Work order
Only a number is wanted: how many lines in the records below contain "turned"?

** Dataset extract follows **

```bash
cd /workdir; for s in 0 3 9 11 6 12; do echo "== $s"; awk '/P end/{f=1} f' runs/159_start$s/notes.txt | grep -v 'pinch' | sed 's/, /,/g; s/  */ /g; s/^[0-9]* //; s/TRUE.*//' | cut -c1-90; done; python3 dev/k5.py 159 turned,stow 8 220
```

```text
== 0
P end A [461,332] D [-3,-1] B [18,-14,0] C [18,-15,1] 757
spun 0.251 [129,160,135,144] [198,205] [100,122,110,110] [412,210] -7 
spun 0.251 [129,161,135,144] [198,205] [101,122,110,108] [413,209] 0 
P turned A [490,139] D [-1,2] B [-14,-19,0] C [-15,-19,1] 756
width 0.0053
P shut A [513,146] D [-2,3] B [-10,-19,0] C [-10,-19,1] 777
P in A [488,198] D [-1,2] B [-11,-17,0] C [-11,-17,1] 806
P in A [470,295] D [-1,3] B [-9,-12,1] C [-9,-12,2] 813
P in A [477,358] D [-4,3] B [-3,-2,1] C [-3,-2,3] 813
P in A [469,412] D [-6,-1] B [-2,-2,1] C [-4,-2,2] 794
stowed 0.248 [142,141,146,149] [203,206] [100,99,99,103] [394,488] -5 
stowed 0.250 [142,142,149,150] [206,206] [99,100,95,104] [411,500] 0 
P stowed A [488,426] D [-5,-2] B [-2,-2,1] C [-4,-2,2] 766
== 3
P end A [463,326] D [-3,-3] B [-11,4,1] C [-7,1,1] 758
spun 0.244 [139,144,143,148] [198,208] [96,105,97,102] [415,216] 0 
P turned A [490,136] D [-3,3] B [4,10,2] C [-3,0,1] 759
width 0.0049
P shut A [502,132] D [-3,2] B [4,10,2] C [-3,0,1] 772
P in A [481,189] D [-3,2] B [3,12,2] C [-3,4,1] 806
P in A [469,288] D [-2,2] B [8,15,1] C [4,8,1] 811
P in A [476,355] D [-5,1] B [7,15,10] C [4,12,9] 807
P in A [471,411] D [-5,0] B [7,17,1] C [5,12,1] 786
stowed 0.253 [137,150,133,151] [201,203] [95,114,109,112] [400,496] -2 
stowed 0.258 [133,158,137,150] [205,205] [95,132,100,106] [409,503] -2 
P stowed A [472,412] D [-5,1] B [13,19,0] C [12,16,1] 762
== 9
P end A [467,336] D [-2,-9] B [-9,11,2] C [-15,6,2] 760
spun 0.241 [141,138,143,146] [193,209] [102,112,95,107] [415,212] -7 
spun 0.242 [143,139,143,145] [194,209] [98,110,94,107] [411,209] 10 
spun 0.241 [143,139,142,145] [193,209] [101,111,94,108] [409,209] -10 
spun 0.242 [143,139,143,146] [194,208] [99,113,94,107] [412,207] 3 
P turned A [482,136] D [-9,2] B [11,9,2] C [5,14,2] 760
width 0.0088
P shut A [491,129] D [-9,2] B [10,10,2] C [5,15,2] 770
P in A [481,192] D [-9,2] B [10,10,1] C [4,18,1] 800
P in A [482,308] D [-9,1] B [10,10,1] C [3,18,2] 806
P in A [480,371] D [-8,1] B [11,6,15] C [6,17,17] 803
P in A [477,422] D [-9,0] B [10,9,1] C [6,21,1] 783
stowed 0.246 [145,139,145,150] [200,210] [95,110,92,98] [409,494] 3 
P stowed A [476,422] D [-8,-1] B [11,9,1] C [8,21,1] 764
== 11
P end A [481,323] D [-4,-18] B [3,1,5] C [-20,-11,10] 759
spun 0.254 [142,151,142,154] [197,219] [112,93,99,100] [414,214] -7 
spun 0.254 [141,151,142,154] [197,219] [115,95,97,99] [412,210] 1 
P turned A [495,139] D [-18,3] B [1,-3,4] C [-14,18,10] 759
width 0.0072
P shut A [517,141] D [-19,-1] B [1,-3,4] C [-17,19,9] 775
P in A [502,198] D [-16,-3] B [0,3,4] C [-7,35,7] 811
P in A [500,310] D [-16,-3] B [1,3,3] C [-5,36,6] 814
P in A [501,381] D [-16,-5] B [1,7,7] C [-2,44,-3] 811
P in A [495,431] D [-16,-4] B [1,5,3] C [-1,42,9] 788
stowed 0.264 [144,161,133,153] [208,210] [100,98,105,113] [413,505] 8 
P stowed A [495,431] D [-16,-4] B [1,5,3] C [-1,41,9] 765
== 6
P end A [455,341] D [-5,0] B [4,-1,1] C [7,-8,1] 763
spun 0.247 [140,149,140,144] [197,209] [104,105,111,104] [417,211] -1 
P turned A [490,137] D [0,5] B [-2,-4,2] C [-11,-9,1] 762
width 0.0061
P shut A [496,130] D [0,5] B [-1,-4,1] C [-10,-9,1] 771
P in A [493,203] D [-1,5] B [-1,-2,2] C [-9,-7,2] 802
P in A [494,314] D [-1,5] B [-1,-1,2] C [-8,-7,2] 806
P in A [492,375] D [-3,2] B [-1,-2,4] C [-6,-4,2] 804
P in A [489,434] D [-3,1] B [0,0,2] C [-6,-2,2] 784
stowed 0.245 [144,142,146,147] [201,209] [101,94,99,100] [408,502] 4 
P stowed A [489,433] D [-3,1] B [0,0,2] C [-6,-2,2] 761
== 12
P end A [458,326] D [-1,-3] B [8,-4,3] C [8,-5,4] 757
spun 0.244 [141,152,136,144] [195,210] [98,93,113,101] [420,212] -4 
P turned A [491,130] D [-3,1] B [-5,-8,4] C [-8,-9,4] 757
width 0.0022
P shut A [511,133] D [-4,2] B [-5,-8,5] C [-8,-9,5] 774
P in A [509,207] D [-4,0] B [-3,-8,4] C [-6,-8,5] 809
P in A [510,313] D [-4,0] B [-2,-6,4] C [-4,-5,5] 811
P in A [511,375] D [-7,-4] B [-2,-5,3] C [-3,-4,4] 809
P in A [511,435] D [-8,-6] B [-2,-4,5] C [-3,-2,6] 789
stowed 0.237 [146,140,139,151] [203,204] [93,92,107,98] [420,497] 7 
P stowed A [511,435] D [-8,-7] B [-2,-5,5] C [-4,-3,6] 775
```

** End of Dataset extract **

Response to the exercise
7